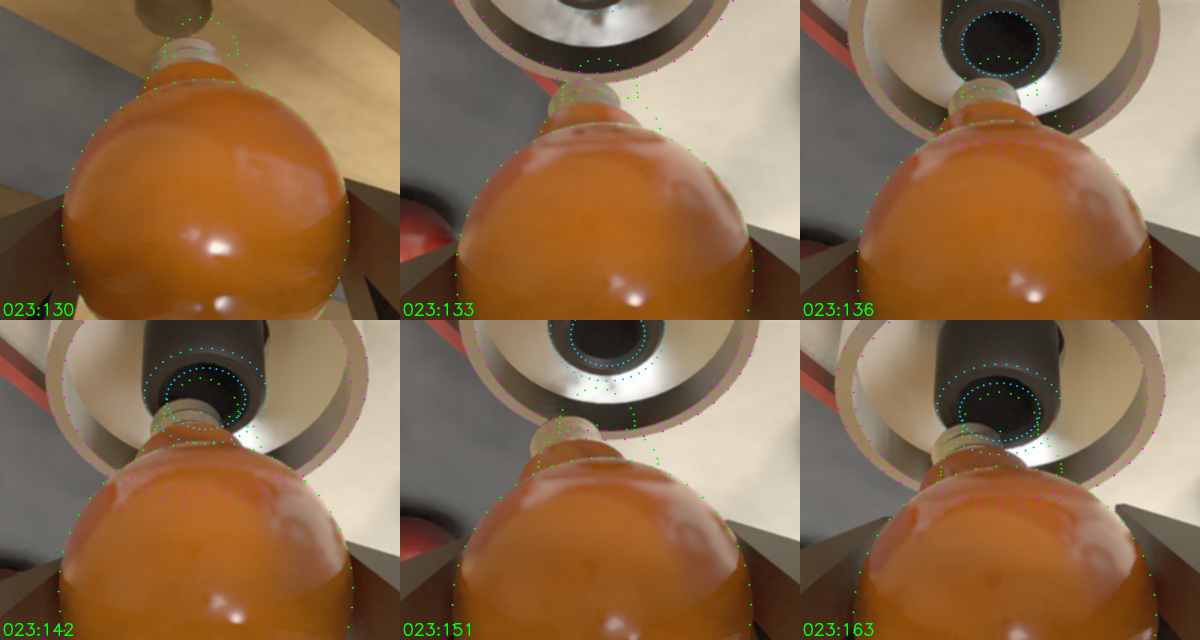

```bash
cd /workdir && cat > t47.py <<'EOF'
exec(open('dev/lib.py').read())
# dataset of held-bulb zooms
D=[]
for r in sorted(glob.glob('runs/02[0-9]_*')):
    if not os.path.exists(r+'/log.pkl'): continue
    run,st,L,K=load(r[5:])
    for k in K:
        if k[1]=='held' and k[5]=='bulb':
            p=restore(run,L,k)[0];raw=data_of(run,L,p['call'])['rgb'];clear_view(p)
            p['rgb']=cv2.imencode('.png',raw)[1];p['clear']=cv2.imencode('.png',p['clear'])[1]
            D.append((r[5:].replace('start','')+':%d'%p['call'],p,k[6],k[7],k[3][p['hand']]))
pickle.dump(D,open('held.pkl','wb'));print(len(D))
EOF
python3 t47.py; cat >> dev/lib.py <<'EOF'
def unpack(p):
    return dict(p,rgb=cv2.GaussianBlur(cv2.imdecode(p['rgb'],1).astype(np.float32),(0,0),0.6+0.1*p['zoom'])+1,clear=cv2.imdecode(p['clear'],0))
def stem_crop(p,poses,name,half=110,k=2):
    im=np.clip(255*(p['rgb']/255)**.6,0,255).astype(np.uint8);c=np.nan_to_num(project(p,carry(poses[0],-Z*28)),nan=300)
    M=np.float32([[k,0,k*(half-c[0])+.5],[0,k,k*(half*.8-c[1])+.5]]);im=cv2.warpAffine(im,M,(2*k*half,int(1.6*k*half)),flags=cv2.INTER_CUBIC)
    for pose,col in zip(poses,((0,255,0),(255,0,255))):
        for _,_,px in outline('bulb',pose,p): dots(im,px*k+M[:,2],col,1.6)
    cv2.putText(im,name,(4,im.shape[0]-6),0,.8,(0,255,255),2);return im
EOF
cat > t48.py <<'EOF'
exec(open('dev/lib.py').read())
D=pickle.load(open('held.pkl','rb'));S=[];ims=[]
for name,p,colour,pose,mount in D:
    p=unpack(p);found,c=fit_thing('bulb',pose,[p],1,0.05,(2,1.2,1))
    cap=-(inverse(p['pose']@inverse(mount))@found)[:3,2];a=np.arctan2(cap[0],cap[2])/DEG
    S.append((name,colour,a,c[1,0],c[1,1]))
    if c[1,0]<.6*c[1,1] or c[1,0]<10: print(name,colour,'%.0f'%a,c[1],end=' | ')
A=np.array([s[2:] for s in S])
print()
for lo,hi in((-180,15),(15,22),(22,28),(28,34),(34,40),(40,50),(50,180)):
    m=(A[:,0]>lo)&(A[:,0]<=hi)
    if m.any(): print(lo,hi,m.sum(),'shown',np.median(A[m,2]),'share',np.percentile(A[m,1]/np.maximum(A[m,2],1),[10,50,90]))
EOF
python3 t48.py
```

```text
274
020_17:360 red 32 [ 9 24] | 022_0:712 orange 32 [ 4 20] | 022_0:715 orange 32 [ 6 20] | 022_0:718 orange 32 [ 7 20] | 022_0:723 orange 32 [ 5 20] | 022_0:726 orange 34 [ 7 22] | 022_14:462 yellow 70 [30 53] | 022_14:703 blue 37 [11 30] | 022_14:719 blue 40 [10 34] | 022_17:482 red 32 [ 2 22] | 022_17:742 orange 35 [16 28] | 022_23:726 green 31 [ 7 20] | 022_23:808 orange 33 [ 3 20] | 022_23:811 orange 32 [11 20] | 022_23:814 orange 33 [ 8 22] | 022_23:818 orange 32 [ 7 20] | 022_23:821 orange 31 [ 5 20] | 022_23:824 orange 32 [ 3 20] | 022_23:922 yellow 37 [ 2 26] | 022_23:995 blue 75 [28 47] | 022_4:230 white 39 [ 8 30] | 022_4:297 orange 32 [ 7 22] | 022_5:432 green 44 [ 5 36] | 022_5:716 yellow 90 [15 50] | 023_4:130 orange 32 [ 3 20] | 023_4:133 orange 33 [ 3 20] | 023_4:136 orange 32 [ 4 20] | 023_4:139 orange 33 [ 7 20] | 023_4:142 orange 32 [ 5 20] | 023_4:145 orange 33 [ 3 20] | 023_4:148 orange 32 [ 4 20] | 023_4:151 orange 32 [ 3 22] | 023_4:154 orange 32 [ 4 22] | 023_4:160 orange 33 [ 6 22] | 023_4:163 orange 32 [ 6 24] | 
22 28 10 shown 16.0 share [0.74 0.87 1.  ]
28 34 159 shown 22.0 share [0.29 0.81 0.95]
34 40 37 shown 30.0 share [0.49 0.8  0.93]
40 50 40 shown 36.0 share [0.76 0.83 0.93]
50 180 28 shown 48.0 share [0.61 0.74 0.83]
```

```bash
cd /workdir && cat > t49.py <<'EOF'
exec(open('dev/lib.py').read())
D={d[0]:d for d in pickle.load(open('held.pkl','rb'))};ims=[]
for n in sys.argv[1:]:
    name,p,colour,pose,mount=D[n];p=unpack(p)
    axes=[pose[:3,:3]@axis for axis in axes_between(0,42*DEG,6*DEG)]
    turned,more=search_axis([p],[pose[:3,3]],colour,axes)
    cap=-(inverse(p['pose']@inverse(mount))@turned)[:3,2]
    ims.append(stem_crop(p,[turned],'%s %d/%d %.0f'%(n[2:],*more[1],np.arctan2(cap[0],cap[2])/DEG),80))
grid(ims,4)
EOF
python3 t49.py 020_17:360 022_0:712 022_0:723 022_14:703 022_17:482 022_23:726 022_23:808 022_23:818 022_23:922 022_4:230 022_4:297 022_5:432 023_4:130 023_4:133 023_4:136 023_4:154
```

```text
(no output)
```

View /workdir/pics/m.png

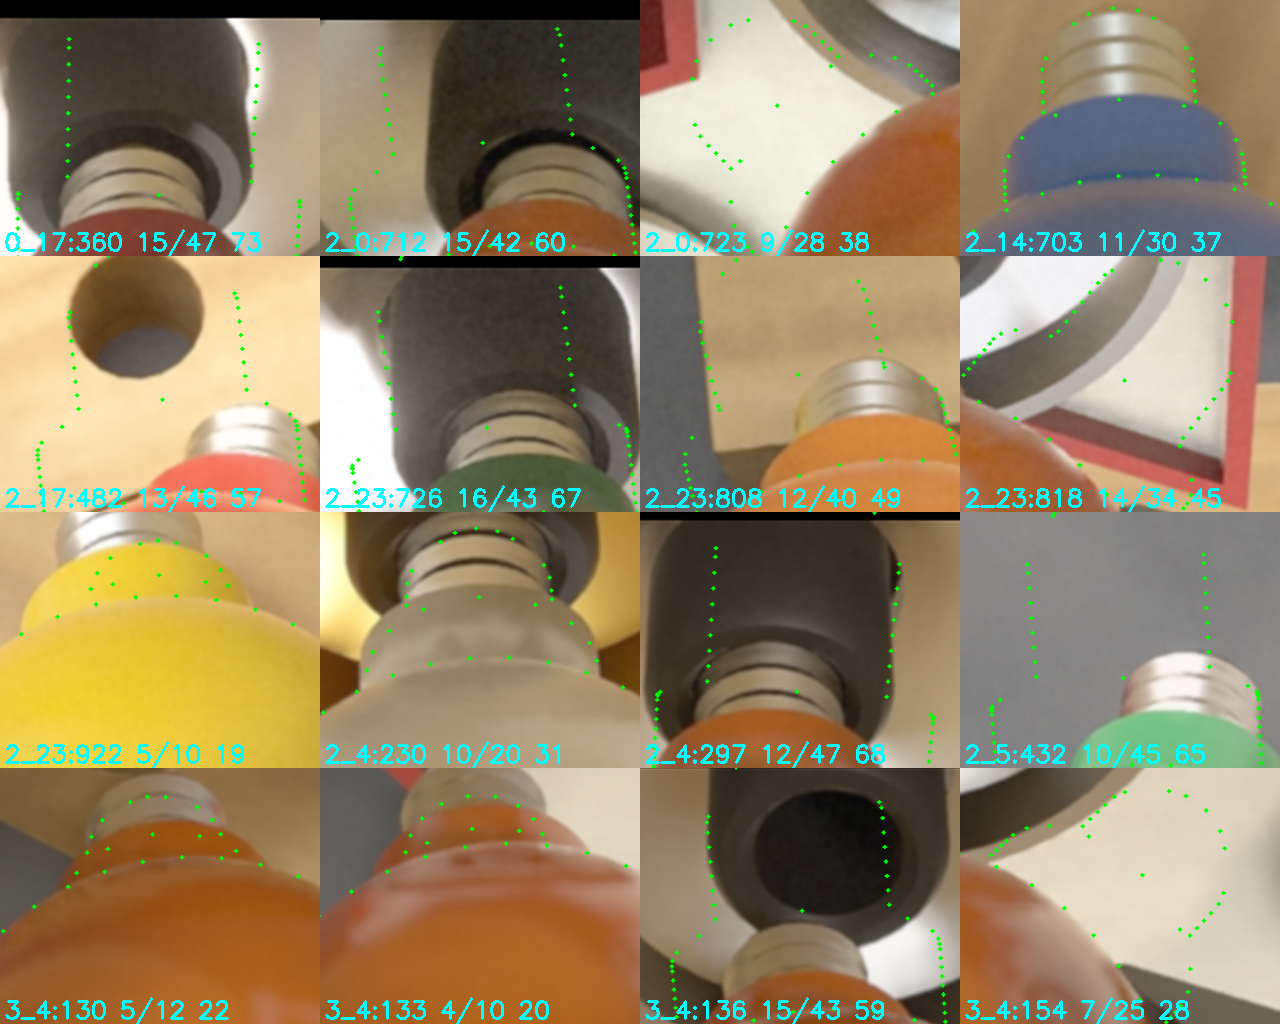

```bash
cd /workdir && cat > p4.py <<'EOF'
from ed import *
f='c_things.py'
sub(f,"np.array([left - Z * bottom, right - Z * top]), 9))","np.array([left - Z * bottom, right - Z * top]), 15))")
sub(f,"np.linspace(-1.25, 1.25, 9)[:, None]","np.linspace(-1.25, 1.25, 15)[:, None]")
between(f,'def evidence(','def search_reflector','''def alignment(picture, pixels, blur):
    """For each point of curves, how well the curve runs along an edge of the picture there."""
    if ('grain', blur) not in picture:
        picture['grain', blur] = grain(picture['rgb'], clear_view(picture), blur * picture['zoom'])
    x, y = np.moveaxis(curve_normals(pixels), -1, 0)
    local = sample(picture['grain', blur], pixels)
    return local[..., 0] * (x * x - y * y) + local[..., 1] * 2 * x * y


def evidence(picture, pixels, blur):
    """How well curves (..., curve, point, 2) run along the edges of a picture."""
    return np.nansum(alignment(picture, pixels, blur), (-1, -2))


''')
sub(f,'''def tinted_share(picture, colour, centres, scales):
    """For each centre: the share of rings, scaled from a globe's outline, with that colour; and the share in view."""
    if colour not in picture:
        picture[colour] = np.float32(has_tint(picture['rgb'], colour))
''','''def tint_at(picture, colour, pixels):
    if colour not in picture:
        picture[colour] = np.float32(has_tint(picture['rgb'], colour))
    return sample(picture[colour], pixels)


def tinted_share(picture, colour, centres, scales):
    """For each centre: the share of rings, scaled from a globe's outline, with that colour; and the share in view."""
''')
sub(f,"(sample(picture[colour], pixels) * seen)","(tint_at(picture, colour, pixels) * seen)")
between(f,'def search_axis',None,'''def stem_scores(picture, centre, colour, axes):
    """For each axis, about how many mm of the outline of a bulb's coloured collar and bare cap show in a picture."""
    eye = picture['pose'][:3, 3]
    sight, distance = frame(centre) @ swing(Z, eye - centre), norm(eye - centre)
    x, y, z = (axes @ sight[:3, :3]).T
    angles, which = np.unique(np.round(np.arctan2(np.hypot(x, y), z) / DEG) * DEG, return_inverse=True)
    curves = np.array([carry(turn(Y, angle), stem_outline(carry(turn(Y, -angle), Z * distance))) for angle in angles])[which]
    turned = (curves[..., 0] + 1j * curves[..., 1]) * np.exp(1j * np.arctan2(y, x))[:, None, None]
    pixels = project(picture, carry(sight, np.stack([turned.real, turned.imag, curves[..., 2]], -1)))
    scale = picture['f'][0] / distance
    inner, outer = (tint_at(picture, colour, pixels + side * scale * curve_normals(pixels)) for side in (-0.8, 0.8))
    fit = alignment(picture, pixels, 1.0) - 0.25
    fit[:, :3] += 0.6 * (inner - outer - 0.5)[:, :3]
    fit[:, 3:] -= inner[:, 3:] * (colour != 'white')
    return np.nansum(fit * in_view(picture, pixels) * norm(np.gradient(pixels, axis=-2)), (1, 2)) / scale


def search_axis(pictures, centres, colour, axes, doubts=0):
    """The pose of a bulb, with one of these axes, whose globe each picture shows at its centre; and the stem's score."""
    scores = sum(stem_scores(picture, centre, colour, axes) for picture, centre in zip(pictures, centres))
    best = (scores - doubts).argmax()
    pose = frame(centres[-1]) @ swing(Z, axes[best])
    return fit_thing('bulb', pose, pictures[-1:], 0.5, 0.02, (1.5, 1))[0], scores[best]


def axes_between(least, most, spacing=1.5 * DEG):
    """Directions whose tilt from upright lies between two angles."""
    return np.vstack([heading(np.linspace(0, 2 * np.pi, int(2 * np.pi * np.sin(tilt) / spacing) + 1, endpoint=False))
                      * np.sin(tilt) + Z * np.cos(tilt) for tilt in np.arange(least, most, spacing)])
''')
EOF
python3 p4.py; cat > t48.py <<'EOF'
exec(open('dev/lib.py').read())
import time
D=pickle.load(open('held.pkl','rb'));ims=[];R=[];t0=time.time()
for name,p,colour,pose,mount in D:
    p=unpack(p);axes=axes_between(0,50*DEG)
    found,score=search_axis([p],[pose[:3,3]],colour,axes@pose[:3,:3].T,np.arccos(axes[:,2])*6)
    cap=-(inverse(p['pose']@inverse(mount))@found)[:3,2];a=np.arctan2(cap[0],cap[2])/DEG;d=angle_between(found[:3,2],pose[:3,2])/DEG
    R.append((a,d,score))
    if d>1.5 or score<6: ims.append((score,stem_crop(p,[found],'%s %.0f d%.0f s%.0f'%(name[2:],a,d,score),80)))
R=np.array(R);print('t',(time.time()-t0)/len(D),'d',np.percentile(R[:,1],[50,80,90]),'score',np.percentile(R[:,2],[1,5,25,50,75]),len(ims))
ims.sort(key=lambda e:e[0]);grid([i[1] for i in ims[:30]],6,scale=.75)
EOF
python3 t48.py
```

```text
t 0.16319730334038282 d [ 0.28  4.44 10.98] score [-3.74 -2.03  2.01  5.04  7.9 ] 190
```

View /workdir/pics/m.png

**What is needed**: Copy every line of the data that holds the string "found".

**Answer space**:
    p=unpack(p);found,c=fit_thing('bulb',pose,[p],1,0.05,(2,1.2,1))
    cap=-(inverse(p['pose']@inverse(mount))@found)[:3,2];a=np.arctan2(cap[0],cap[2])/DEG
    found,score=search_axis([p],[pose[:3,3]],colour,axes@pose[:3,:3].T,np.arccos(axes[:,2])*6)
    cap=-(inverse(p['pose']@inverse(mount))@found)[:3,2];a=np.arctan2(cap[0],cap[2])/DEG;d=angle_between(found[:3,2],pose[:3,2])/DEG
    if d>1.5 or score<6: ims.append((score,stem_crop(p,[found],'%s %.0f d%.0f s%.0f'%(name[2:],a,d,score),80)))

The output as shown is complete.